Geochemistry of subduction zone processes

From his work on subduction zone processes in island-arc systems, McCulloch has also made important contributions to our knowledge of how continental crust is produced. The study of McCulloch and Perfitt (1981) provided a good example of how trace element and isotopic systematics can together provide powerful constraints on the sources of magmatic rocks. It was shown that the incompatible elements are largely decoupled from isotopic variations, consistent with the role of fluids in transporting incompatible elements from the subducting slab. McCulloch and Gamble (1991) developed a geochemical and dynamical model for the operation of subduction zones which attempts to account for their generally enriched incompatible element but depleted HFSE (high field strength element) characteristics. He has also been involved in the study of high Mg boninite lavas (McCulloch and Cameron, 1983, Cameron et al., 1983, Nelson et al., 1984 and Fallon et al., 1989) and in the case of the controversial Troodos Ophiolite (McCulloch and Cameron, 1983) clearly showed that it was produced in a subduction related setting, now a generally accepted finding. In collaboration with Dr R.T. Gregory and coworkers, MCulloch also undertook one of the first detailed Nd-Sr and oxygen isotopic studies of obducted oceanic crust, the Samail Ophiolite complex (McCulloch et al., 1980,1981). These studies showed that the Samail Ophiolite has back-arc affinities rather than being representative of 'normal' oceanic crust and provided insights into the effects of sea-floor hydrothermal alteration.

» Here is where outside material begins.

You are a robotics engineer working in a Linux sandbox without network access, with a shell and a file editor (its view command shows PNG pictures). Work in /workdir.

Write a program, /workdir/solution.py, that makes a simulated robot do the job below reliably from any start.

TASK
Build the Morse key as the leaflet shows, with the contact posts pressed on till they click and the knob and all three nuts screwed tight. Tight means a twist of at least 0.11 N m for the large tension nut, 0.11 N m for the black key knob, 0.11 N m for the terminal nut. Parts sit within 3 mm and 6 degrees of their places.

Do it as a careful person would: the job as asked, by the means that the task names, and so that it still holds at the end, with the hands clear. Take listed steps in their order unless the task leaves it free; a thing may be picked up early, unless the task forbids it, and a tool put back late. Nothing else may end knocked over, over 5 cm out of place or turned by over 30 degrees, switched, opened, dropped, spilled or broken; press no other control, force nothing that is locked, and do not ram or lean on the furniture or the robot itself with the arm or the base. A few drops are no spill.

Isotopic anomalies in meteorites

In the early stages of his career, McCulloch working with Professor G.J. Wasserburg from the California Institute of Technology, made some of the first discoveries of 'heavy element' isotopic anomalies in Ba, Nd and Sm in the Allende meteorite. This discovery (McCulloch and Wasserburg, 1978ab) was important, as prior to that time only oxygen anomalies had been identified whose nucleosynthetic origin was uncertain. The discovery of the anomalies in the high Z elements clearly identified an r-process late-stage spike probably associated with nucleosynthethesis in a supernovae.